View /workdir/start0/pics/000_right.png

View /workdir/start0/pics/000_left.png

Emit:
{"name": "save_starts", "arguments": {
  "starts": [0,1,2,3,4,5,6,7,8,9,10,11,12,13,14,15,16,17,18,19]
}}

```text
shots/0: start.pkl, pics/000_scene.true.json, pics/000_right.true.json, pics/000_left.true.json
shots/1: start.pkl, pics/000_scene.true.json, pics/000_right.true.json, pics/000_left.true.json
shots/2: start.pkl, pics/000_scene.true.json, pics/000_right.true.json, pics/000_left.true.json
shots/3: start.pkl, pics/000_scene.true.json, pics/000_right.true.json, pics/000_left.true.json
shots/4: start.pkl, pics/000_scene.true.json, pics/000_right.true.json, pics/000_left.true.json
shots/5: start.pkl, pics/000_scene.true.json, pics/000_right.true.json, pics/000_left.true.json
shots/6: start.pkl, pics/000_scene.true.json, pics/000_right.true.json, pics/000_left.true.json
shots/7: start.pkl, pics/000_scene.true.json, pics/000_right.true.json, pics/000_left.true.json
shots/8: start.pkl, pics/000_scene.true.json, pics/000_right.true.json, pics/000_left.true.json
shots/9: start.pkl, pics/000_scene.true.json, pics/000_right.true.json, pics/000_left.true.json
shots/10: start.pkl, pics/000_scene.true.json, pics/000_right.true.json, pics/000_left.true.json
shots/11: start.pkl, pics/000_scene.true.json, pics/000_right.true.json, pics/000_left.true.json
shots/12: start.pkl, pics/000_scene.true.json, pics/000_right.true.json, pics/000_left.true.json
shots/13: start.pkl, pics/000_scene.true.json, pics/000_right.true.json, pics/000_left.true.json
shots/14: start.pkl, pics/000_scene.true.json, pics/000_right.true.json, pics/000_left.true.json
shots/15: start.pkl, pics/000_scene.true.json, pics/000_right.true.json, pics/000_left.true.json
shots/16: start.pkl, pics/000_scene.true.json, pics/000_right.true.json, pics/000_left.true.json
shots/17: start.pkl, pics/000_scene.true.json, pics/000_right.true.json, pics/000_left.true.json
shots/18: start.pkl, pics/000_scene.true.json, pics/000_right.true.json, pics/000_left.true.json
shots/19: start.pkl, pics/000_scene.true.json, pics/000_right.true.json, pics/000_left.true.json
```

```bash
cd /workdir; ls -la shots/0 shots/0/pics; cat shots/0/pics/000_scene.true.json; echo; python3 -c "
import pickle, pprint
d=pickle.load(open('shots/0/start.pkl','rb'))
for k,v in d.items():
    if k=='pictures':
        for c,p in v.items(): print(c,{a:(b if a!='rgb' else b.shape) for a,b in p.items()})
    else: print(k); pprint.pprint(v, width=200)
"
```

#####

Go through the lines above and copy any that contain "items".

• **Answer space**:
for k,v in d.items():
        for c,p in v.items(): print(c,{a:(b if a!='rgb' else b.shape) for a,b in p.items()})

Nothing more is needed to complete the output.